Flashback to 2019: Marafa, a two-term senator for Zamfara Central (2011-2019), was a kingmaker in the state’s volatile politics, locked in a fierce rivalry with then-APC Governor Abdul’aziz Yari. When Matawalle, a PDP contender, clinched the governorship amid defections and court battles, Marafa’s strategic backing—including mobilizing votes and navigating federal overtures—was credited by insiders as the linchpin. Matawalle himself reportedly acknowledged this debt publicly, vowing loyalty. But by 2021, as Matawalle flipped to the APC, the honeymoon soured. Marafa accused him of betrayal, refusing federal inducements to sideline Yari in favor of a Matawalle-led merger. Tensions boiled over in 2023 when Marafa lost his senate reelection bid, blaming Matawalle’s machine, and again in September 2025 when Marafa threatened to slash President Tinubu’s Zamfara votes by 1 million—a vow APC groups mocked as empty bluster from a “failed senator.”

This latest salvo arrives amid broader accusations of a “campaign of calumny” against Matawalle by Marafa and Governor Dauda Lawal, with indigenes claiming relative peace under the ex-governor’s watch. Marafa’s camp alleges Matawalle dodges court challenges to “serious and specific allegations” from credible sources, painting him as morally and historically adrift. “How can we envy what we ourselves created?” Maikatako quipped, challenging Danfulani’s jealousy narrative.

Social media is ablaze with reactions, amplifying the mockery. On X, posts from outlets like Vanguard Newspapers racked up thousands of views, with users piling on: One viral thread quipped, “Marafa dropping receipts like confetti—’I made you governor’ is the ultimate burn! 😂 #ZamfaraDrama.” APC hardliners rallied behind Matawalle, with one supporter tweeting, “Marafa’s bitterness is showing; he couldn’t even save his own seat, now playing godfather?” Analysts like those at Premium Times see it as vintage Northern intrigue, where personal slights fuel factional wars. “This isn’t just shade—it’s a historical rewrite,” tweeted a Gusau-based commentator, echoing calls for Matawalle to honor his roots.
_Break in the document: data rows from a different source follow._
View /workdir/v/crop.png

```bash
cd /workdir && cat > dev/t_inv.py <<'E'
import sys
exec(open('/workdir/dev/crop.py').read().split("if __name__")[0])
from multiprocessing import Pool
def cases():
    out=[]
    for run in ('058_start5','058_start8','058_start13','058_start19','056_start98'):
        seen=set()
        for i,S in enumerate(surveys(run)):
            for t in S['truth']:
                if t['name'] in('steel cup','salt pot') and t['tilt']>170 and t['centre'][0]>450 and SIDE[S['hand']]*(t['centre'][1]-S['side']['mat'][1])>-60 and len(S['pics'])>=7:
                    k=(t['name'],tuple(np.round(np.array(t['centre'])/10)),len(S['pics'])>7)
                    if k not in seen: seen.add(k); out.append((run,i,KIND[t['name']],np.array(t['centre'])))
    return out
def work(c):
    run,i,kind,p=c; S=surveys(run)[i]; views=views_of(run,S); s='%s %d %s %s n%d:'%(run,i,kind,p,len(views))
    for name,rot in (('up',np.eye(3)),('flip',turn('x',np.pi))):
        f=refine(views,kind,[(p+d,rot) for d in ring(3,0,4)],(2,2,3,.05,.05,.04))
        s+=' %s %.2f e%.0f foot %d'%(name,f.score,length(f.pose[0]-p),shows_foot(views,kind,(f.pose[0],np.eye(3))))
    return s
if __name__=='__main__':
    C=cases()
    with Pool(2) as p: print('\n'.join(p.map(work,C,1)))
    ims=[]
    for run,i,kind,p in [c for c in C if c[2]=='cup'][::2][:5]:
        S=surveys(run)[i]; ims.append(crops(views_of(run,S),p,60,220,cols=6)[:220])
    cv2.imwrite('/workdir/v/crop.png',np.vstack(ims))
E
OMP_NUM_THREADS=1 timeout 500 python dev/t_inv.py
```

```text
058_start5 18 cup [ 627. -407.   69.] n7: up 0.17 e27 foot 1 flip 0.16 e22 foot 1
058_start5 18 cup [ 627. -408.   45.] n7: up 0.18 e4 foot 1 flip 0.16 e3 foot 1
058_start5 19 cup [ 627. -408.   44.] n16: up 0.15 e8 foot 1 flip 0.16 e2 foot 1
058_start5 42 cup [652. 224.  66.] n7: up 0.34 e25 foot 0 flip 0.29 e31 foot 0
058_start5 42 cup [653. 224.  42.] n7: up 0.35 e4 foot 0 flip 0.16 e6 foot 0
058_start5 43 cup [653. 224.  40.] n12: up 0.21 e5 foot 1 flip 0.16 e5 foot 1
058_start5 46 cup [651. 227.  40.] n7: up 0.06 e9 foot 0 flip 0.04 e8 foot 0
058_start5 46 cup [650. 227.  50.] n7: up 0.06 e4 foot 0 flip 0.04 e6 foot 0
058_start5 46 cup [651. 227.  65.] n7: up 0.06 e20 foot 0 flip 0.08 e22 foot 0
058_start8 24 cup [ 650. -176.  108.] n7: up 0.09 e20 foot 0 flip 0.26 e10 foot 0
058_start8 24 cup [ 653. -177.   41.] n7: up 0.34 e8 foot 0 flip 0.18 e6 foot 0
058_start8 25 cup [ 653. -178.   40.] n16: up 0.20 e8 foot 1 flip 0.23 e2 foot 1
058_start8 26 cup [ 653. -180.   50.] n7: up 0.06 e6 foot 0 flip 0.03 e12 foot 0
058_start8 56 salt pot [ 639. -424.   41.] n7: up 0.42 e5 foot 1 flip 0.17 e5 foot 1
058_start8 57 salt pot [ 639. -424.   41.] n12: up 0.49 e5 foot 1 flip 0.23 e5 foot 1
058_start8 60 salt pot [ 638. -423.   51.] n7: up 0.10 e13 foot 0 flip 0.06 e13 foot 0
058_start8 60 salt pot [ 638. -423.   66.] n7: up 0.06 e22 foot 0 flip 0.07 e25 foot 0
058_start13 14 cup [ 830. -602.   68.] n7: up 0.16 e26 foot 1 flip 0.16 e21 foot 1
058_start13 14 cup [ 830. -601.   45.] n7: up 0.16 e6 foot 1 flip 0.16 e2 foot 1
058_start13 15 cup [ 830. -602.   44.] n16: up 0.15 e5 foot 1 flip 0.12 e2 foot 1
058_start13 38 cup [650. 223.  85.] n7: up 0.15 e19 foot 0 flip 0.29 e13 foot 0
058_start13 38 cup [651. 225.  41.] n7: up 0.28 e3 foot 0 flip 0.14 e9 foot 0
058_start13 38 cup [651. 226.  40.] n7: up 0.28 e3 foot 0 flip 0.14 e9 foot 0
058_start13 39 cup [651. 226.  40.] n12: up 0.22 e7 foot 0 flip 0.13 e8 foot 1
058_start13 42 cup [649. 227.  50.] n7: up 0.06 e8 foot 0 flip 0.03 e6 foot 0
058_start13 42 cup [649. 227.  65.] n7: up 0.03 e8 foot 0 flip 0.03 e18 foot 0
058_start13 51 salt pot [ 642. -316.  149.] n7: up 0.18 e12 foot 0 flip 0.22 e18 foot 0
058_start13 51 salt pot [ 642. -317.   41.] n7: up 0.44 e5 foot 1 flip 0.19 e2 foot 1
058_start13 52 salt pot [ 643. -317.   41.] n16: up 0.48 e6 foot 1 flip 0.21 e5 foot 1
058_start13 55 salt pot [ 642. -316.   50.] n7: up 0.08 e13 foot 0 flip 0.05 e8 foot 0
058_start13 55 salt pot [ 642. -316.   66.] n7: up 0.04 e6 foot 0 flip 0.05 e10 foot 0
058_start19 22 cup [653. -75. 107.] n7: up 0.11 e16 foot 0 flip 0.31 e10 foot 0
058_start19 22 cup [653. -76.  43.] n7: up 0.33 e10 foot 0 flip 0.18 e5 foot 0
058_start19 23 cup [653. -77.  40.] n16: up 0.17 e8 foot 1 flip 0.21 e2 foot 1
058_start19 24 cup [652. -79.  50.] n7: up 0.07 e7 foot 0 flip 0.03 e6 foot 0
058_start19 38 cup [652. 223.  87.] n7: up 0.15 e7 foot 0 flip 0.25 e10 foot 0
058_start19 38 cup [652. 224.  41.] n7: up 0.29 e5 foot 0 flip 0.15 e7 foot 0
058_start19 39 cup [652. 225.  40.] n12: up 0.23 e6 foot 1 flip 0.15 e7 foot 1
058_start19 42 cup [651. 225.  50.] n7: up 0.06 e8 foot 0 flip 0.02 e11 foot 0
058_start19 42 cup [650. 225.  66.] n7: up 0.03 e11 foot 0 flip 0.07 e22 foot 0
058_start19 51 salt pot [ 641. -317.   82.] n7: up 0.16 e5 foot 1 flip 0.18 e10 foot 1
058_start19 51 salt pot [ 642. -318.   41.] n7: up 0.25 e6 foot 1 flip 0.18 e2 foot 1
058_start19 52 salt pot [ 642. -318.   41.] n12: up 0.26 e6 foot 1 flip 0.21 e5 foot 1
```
For U.S. readers eyeing Nigeria’s intricate democracy, this spat spotlights the high-stakes chess of African politics, mirroring U.S. primary feuds where kingmakers turn adversaries. Economically, it disrupts Zamfara’s gold-rich economy—Africa’s top artisanal producer—exacerbating banditry that has displaced 500,000 since 2019, per UN estimates, and hiking U.S. aid costs via counter-terrorism pacts. Technologically, it underscores digital campaigning’s role, with X-fueled narratives swaying youth voters (over 60% under 25), influencing U.S. tech firms like Meta in moderating election misinformation. Politically, it tests Tinubu’s APC unity ahead of 2027, potentially emboldening opposition like PDP, which U.S. observers monitor for stability in a key oil supplier.

User intent boils down to grasping power dynamics: Voters seek accountability in godfatherism, while politicos want strategies to navigate betrayals. For management, Marafa’s playbook—leverage history via proxies like Maikatako—offers a blueprint, but experts warn escalation risks party splits. Aspiring leaders? Document alliances in writing; verbal vows evaporate fast.

The feud traces deeper rifts, including Marafa’s 2024 rebuke of Matawalle’s “burden” jab at Northern elders, demanding apologies to preserve regional harmony. APC insiders whisper of ministerial ambitions dashed when Tinubu picked Matawalle in 2023, fueling Marafa’s anti-Tinubu threats. As Zamfara’s APC touts unity under Matawalle and Yari, Marafa’s barbs signal no truce.

In summary, Senator Marafa’s “I made you governor” mockery lays bare a decade of Zamfara betrayals, from 2019 kingmaking to 2025 vendettas, threatening APC cohesion. The future outlook? Expect courtroom clashes and vote-poaching ahead of 2027, unless elders broker a fragile peace—lest personal egos eclipse the party’s national bid.